MethodAtlas
replication120 minutes

Replication Lab: The China Syndrome and Shift-Share Instruments

Replicate the shift-share instrumental variables analysis from Autor et al. (2013). Construct a Bartik-style instrument from industry shares and national import shocks, estimate the first stage and 2SLS, and conduct Rotemberg weights diagnostics.

Overview

In this replication lab, you will reproduce the key results from one of the most influential papers on trade and local labor markets:

Autor, David H., David Dorn, and Gordon H. Hanson. 2013. "The China Syndrome: Local Labor Market Effects of Import Competition in the United States." American Economic Review 103(6): 2121–2168.

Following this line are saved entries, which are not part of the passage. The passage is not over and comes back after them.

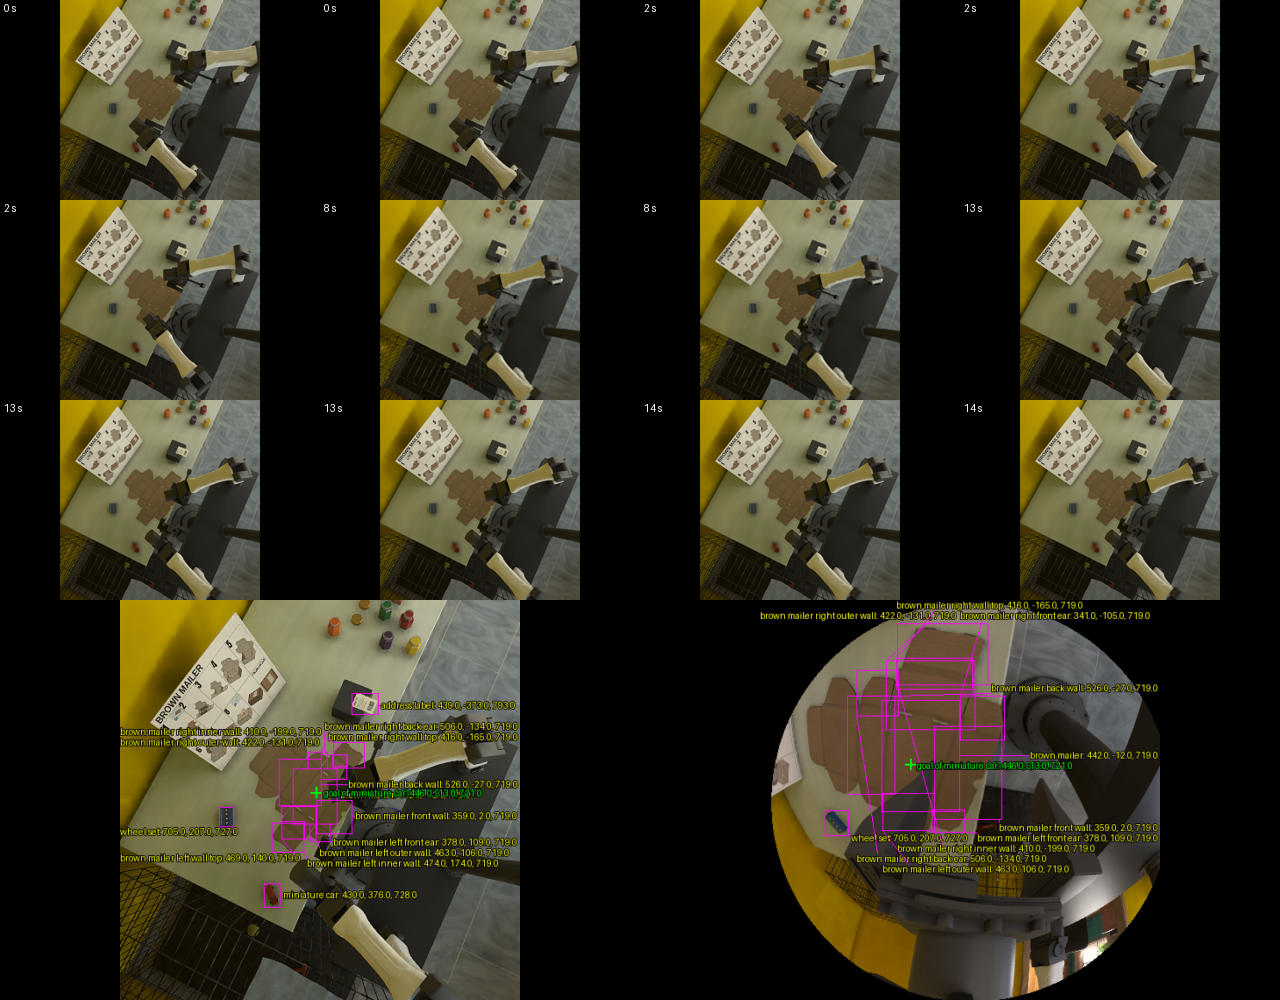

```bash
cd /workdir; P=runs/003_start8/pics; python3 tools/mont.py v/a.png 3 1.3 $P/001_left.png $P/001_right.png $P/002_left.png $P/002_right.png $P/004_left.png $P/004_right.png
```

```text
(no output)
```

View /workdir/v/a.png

Autor et al. (ADH) study how rising Chinese imports affected U.S. commuting zones (CZs) from 1990 to 2007. The key challenge is that import growth may be endogenous (driven by U.S. demand shocks). ADH address endogeneity using a shift-share (Bartik) instrument: they interact pre-period industry employment shares at the CZ level (the "shares") with national-level growth in Chinese imports to other high-income countries (the "shifts"). The instrument isolates supply-driven Chinese import growth from U.S. demand shocks.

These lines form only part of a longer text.